Medicare: Competitive Bidding for Medical Equipment and Supplies Could Reduce Program Payments, but Adequate Oversight Is Critical
Highlights
For more than a decade, GAO has reported that Medicare has paid higher than market rates for medical equipment and supplies provided to beneficiaries under Medicare Part B. Since 1989, Medicare has used fee schedules primarily based on historical charges to set payment amounts. But this approach lacks flexibility to keep pace with market changes and increases costs to the federal government and Medicare's 44 million elderly and disabled beneficiaries. The Balanced Budget Act of 1997 required the Centers for Medicare & Medicaid Services (CMS)--the agency that administers Medicare--to test competitive bidding as a new way to set payments. CMS did this through a demonstration in two locations in which suppliers could compete on the basis of price and other factors for the right to provide their products.

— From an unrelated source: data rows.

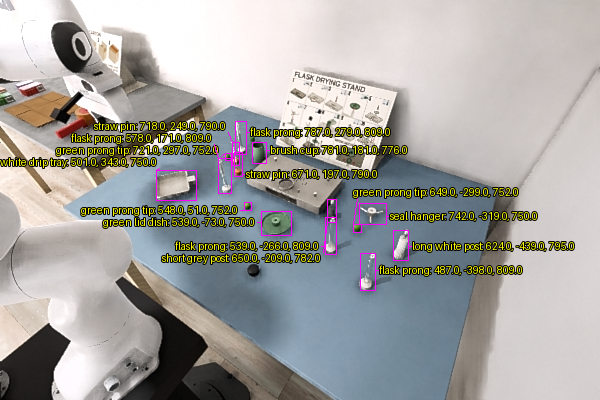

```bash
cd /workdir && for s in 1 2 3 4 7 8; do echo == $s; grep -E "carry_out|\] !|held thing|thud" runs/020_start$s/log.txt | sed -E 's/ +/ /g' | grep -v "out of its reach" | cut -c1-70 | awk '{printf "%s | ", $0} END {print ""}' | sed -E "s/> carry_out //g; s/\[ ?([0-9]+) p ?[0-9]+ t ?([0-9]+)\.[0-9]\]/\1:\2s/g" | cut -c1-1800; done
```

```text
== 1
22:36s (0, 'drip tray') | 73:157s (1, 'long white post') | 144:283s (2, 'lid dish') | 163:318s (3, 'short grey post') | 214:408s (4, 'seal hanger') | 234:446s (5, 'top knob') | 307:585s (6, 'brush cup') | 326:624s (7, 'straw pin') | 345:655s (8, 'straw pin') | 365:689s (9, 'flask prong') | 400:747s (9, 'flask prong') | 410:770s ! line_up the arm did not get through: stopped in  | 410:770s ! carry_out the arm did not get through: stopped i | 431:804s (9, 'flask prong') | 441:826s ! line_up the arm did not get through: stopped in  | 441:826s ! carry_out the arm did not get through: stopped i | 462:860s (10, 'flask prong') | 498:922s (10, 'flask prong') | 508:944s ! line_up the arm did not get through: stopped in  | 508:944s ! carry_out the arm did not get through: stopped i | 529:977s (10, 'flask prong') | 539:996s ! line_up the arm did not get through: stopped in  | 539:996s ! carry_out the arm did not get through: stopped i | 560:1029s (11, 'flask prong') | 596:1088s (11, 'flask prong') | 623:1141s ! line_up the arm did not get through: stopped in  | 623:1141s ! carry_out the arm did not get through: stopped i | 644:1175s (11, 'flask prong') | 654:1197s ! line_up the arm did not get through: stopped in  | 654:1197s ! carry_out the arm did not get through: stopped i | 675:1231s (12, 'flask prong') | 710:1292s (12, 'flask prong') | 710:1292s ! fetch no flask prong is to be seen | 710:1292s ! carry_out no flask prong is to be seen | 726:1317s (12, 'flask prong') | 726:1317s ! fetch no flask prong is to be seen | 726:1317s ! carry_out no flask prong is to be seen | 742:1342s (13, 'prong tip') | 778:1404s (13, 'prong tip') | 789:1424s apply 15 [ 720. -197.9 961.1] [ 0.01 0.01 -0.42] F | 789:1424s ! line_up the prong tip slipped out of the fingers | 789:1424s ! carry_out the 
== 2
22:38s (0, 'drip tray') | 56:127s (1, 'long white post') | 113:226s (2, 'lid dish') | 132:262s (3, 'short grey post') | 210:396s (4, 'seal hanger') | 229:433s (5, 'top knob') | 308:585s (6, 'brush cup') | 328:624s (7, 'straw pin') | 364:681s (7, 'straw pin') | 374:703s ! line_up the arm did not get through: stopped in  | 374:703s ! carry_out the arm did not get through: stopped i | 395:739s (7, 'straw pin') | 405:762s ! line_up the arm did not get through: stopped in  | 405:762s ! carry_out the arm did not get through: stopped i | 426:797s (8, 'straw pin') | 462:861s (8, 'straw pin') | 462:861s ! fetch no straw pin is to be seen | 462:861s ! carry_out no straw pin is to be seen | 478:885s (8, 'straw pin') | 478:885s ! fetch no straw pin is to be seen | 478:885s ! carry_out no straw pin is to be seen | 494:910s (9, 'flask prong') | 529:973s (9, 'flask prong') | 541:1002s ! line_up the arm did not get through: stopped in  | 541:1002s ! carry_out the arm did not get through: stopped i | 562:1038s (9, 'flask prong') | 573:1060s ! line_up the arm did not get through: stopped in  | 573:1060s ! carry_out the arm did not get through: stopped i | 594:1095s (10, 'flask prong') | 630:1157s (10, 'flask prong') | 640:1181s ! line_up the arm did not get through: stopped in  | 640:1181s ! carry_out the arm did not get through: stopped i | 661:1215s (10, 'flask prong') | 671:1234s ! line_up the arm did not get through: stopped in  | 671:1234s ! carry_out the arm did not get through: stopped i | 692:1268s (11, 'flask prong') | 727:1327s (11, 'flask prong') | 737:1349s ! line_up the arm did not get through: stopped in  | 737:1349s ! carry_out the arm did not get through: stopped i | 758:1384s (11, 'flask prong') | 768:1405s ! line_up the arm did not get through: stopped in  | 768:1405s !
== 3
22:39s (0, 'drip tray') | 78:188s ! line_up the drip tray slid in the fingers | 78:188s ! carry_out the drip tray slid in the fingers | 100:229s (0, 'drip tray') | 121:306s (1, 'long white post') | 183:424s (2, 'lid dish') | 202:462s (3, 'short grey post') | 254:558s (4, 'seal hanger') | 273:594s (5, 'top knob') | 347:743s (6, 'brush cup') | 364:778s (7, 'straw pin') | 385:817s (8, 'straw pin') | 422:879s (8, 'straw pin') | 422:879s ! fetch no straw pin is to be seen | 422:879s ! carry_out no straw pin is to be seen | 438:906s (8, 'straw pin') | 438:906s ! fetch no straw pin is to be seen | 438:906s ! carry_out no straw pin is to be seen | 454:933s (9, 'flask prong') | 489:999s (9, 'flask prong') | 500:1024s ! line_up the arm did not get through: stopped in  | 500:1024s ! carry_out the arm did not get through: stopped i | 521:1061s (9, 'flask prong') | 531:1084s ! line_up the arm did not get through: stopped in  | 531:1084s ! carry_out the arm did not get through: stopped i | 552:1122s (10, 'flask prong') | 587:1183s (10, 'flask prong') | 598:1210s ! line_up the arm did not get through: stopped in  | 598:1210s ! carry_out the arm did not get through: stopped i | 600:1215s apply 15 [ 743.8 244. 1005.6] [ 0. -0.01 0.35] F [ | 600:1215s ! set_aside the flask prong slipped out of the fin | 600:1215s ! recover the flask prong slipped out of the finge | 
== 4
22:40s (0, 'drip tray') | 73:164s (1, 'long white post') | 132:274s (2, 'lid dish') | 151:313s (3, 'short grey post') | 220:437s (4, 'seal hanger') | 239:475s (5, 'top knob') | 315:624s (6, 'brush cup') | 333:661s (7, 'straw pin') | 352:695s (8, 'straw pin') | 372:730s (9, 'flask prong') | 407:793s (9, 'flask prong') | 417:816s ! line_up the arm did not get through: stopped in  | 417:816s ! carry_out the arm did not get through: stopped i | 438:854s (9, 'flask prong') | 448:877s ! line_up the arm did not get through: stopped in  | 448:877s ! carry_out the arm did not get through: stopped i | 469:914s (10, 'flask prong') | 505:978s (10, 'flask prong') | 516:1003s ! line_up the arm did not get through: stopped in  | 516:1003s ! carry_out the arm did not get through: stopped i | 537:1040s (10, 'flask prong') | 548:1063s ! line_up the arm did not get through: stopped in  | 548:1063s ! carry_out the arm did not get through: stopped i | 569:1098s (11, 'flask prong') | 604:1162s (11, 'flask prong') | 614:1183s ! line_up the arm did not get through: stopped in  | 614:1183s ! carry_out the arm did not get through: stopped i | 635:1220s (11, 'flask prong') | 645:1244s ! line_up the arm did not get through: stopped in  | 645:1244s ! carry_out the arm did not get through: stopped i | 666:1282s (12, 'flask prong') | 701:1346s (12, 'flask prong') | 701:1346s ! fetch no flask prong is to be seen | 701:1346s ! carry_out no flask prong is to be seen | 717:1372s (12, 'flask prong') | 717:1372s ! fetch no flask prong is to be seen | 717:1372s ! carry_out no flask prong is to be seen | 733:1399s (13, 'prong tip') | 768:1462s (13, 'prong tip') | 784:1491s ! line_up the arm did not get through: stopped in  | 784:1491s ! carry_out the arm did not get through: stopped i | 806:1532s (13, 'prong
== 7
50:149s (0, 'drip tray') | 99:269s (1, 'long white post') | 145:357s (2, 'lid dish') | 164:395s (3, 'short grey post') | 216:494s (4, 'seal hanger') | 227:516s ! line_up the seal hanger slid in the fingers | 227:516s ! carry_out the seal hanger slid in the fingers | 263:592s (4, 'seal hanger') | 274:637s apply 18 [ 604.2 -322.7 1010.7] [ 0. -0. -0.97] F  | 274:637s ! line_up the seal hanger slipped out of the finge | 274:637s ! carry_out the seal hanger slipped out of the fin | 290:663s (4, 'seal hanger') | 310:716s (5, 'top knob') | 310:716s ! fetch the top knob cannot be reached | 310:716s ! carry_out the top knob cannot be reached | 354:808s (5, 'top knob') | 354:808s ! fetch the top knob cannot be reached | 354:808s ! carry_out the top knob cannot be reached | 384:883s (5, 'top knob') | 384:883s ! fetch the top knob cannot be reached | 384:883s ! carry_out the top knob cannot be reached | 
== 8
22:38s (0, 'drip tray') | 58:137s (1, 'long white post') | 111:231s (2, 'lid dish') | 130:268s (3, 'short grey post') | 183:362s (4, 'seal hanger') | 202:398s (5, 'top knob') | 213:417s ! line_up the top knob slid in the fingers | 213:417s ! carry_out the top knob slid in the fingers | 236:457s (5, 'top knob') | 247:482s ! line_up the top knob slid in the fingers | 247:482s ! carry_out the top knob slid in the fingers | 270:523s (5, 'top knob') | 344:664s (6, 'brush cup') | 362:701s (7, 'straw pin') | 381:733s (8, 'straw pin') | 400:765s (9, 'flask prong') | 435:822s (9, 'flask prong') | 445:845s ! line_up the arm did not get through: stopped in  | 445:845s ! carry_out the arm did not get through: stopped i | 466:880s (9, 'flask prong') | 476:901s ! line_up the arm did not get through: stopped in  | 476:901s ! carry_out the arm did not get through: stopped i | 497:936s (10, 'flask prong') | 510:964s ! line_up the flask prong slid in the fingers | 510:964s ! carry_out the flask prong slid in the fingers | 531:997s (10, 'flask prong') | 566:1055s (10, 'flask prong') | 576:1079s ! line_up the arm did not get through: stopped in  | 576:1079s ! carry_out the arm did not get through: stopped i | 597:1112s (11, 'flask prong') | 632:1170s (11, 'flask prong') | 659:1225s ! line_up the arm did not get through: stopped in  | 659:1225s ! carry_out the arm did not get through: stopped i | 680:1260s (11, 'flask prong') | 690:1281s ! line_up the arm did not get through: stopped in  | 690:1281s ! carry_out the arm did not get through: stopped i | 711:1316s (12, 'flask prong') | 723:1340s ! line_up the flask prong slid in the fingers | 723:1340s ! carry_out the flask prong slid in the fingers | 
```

The Medicare Prescription Drug, Improvement, and Modernization Act of 2003 (MMA) required CMS to conduct competitive bidding on a large scale and suppliers to obtain accreditation. GAO was asked to describe the effects that competitive bidding could have on Medicare program payments and suppliers and the need for adequate oversight to ensure quality and access for beneficiaries in a competitive bidding environment. This testimony is based primarily on GAO work conducted from May 1994 to January 2007, which GAO updated by interviewing CMS officials and reviewing agency documents.